Nicole Sperling covers the entertainment industry from Los Angeles.

Duncan Crabtree-Ireland, the executive director and chief negotiator for the actors’ union, has spent the past two decades toiling behind the scenes during contract talks. The spotlight, he knows, is for the SAG-AFTRA president, usually a well-known performer like the current office holder, Fran Drescher.

But ever since the guild went on strike on July 14 for the first time in 40 years, things have been different.

In the past three months, Mr. Crabtree-Ireland, 51, has stepped out from behind the negotiating table and made fiery speeches, walked film festival red carpets and reached out to the union’s younger members via Instagram reels. His more frequent appearances have given people ample opportunity to see the tattoos on his forearms, a visual clue to how much the professional and the personal are intertwined for him. On the right are five symbols — a record, a play button, a film reel, a megaphone and a radio antenna — representing the contracts he’s negotiated for union members in the music, film/TV, radio, commercial, video and broadcast industries. On his left arm is a coil with five loops that represent the five children he has adopted with his husband, John.

“It’s not just a job for me,” he said in an interview. “This is where I’ve spent the vast majority of my professional career, and I really care about what happens to our members.”
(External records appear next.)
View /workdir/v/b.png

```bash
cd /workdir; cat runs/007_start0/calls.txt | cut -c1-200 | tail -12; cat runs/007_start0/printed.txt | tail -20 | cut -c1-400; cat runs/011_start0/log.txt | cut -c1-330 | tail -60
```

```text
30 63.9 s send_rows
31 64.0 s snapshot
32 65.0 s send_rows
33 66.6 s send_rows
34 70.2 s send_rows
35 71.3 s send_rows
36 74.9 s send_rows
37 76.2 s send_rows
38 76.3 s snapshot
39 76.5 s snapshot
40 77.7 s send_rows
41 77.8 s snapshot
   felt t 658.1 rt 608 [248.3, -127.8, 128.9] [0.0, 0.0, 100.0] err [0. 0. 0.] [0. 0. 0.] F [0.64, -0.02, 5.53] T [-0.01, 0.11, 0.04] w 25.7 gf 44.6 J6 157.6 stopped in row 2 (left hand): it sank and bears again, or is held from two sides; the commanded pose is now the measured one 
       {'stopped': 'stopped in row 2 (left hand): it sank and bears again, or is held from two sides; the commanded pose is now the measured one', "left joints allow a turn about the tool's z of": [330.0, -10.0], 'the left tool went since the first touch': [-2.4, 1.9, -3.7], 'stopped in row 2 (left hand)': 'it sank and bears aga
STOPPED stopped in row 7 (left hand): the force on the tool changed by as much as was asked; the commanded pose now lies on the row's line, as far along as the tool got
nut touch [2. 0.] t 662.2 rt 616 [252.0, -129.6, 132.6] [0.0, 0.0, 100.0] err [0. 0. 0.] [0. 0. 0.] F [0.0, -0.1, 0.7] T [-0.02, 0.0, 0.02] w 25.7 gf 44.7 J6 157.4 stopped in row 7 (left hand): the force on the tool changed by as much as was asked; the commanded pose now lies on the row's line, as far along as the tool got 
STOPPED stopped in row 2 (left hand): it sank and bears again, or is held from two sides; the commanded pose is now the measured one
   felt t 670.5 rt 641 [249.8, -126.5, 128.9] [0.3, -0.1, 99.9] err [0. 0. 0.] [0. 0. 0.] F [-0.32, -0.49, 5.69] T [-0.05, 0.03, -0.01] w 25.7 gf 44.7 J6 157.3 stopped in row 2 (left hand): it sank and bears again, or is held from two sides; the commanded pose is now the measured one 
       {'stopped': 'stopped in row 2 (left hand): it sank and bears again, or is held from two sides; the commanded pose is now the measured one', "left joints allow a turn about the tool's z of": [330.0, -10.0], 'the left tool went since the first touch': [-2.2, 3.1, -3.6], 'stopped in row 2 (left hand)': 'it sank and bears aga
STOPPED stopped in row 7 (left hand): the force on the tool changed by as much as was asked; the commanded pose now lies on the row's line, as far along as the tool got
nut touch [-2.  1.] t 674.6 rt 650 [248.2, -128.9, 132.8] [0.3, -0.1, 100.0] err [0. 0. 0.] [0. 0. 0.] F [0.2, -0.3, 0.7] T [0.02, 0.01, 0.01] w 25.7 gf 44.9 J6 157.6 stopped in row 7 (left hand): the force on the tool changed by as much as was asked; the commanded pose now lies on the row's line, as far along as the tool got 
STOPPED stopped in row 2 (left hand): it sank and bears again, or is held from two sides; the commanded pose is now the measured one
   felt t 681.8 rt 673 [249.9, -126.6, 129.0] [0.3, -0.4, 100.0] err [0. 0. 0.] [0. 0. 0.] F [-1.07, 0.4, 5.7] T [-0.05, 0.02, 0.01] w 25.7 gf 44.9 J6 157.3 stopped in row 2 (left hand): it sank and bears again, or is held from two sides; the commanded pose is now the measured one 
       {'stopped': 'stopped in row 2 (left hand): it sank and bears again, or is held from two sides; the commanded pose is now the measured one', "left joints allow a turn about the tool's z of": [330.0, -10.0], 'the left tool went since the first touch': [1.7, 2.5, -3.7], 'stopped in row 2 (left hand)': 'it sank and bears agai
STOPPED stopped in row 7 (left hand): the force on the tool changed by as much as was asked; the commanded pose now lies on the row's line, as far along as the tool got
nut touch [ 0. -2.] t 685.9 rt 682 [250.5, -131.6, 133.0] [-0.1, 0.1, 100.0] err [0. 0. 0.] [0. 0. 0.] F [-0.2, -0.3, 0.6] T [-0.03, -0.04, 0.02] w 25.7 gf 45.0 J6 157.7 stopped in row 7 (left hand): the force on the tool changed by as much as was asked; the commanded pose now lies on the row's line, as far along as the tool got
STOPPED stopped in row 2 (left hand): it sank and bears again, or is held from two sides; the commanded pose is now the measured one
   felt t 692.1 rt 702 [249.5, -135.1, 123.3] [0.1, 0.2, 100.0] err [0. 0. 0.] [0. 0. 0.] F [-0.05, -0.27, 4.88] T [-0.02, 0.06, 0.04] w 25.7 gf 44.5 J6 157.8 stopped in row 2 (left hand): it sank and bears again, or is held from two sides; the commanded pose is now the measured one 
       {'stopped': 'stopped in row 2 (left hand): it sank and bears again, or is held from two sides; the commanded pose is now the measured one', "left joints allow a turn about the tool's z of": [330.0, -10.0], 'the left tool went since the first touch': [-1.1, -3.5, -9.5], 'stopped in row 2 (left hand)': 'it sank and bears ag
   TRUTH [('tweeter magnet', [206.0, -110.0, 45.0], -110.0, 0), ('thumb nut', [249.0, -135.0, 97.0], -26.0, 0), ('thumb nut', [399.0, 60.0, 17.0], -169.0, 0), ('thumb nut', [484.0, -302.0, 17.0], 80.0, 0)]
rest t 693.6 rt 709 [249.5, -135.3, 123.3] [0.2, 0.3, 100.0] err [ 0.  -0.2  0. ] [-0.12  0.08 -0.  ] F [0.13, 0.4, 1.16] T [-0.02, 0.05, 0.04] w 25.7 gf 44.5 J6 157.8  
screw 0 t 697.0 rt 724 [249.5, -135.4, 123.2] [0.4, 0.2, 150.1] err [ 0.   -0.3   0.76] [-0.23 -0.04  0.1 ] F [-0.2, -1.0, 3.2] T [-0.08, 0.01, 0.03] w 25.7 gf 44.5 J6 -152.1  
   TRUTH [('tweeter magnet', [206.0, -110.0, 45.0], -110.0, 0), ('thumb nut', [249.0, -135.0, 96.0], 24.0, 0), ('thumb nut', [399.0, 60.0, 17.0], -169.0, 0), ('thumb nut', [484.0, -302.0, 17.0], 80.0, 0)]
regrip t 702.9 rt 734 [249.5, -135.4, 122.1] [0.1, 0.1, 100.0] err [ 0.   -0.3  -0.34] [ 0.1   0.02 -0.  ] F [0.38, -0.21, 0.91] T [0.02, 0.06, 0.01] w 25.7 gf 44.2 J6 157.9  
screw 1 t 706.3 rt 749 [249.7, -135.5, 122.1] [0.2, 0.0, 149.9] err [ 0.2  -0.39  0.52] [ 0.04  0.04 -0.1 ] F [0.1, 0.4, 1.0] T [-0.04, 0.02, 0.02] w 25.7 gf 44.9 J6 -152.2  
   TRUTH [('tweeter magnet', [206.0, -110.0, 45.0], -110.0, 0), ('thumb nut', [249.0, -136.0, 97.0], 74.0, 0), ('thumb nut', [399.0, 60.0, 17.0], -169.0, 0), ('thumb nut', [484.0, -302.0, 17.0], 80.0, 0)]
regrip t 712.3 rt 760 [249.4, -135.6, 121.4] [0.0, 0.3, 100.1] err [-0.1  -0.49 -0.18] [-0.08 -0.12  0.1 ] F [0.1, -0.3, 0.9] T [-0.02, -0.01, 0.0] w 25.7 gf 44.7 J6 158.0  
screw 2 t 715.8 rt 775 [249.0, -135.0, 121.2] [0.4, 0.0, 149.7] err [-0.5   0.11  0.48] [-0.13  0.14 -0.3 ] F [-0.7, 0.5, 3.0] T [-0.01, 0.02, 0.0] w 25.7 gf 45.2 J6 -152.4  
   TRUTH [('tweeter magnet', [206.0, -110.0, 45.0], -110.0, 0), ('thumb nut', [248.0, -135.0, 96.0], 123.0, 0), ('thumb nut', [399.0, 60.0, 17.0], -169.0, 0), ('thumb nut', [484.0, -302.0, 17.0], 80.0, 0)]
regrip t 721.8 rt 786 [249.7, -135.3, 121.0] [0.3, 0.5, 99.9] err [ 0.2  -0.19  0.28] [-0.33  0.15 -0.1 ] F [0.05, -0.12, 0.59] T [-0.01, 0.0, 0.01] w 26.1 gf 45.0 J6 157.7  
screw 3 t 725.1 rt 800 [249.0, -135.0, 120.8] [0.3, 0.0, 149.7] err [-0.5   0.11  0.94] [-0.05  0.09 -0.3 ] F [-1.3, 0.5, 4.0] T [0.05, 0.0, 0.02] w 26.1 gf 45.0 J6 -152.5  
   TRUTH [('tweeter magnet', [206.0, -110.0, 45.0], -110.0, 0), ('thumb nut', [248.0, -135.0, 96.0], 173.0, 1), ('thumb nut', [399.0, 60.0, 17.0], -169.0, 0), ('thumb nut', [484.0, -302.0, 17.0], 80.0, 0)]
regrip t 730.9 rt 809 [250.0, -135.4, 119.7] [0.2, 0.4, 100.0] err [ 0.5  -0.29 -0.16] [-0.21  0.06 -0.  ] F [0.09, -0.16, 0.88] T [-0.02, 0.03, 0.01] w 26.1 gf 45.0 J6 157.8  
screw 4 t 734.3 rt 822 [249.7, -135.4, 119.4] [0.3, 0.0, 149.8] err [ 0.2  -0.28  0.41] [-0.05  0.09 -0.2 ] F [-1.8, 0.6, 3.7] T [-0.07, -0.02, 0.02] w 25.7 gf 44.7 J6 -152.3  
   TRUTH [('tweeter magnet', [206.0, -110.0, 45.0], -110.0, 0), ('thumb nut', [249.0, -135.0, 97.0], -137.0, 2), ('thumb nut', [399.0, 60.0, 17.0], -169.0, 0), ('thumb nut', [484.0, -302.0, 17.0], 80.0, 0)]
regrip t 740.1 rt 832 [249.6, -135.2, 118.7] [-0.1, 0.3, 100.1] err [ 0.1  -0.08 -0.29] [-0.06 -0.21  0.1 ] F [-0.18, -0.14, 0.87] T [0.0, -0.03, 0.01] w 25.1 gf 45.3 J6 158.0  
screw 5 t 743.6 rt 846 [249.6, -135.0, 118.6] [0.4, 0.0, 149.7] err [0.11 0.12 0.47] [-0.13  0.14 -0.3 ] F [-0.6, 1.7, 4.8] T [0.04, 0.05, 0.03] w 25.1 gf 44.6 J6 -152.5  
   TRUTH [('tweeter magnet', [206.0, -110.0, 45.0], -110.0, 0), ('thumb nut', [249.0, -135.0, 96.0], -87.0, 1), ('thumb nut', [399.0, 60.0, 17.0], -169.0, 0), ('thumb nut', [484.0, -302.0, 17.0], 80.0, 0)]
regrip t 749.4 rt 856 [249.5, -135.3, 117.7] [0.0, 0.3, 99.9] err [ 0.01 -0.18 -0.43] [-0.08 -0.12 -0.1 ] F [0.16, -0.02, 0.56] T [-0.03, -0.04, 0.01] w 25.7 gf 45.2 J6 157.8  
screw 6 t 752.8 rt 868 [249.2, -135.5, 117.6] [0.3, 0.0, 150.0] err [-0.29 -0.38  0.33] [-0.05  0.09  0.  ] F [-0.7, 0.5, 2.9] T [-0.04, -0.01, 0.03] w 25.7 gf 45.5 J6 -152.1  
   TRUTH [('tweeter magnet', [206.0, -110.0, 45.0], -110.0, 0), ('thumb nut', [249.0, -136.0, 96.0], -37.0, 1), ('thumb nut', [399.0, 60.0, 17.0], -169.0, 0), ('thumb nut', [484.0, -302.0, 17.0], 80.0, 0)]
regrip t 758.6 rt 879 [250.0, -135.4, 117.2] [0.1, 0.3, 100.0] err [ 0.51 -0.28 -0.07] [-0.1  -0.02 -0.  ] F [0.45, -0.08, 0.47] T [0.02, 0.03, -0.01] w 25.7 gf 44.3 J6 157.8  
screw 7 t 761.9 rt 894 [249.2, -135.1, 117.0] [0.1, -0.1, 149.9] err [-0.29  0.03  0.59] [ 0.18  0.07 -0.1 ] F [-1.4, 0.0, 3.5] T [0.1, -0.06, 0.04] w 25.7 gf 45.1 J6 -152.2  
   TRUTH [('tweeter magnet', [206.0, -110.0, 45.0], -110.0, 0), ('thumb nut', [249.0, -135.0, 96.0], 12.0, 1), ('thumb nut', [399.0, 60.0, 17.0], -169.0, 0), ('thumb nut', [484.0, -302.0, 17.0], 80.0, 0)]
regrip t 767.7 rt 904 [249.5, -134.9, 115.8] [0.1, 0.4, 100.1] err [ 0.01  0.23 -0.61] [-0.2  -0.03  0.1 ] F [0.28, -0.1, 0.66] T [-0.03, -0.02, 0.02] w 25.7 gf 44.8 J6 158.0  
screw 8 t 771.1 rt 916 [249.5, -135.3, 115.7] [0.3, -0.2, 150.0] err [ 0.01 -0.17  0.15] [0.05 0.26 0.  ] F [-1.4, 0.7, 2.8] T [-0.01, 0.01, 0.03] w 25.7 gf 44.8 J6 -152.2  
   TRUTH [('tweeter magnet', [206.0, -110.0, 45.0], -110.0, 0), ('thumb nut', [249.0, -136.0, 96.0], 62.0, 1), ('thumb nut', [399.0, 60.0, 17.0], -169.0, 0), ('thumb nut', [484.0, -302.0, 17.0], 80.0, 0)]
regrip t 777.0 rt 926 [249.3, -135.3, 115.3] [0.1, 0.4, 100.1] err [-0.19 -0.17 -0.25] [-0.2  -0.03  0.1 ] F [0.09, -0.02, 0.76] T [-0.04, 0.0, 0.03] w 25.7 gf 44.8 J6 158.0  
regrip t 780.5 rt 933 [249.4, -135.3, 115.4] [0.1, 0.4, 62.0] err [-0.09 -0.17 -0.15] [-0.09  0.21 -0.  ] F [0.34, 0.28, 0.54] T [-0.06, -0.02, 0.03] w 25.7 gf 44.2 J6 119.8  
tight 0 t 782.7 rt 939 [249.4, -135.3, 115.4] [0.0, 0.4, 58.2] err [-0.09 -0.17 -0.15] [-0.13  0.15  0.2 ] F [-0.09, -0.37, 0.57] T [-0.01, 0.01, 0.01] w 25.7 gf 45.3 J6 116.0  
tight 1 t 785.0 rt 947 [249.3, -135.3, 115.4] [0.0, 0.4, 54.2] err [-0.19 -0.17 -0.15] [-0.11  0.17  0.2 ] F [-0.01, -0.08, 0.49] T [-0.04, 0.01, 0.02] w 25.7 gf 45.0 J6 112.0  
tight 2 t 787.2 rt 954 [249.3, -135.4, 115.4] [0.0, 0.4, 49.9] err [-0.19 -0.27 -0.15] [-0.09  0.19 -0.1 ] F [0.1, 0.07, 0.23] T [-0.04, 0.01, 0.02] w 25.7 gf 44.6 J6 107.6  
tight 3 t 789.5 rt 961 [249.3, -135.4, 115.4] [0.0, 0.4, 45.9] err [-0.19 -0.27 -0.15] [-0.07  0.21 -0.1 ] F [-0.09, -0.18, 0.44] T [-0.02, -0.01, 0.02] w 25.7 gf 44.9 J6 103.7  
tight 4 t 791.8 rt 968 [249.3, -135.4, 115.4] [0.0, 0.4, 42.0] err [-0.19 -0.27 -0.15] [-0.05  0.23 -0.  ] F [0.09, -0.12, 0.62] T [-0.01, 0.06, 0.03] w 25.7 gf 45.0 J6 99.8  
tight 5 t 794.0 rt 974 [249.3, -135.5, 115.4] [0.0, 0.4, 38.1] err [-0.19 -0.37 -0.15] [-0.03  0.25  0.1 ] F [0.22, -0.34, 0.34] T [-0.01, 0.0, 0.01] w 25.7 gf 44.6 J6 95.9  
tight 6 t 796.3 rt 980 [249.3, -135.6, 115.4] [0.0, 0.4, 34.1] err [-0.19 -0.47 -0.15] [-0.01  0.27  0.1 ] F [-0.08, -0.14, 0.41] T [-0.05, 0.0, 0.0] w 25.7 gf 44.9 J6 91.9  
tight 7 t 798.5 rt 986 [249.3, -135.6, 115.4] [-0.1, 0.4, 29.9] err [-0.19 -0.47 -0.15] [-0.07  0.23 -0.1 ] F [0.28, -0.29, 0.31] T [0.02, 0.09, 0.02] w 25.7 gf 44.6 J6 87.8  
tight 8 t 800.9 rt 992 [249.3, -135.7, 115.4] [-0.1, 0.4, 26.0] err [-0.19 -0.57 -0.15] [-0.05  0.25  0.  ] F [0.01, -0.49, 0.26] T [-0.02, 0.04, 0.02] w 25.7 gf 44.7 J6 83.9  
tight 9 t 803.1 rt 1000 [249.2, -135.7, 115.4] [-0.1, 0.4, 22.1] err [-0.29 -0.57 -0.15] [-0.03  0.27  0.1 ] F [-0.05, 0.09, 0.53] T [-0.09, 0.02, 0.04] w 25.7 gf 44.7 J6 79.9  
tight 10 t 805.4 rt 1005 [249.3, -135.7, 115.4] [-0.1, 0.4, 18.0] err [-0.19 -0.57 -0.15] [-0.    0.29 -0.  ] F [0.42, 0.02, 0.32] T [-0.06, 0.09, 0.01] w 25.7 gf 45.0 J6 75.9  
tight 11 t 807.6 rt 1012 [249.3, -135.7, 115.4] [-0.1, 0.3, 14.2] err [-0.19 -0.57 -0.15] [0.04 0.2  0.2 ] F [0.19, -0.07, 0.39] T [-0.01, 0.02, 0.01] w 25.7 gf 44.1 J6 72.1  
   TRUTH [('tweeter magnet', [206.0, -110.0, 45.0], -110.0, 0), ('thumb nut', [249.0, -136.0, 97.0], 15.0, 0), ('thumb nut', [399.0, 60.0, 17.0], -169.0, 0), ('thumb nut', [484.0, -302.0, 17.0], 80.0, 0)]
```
Now, however, Mr. Crabtree-Ireland is facing his most challenging public moment. Come Monday, when the union returns to the negotiating table with the studios in an attempt to resolve the strike that has much of Hollywood at a standstill, all eyes will be on him.

(Ted Sarandos, a co-chairman of Netflix; David Zaslav, the chief executive of Warner Bros. Discovery; Donna Langley, the chief content officer of NBCUniversal Studio Group; and Robert A. Iger, Disney’s chief executive, will also be in attendance, along with the chief negotiator for the studios, Carol Lombardini.)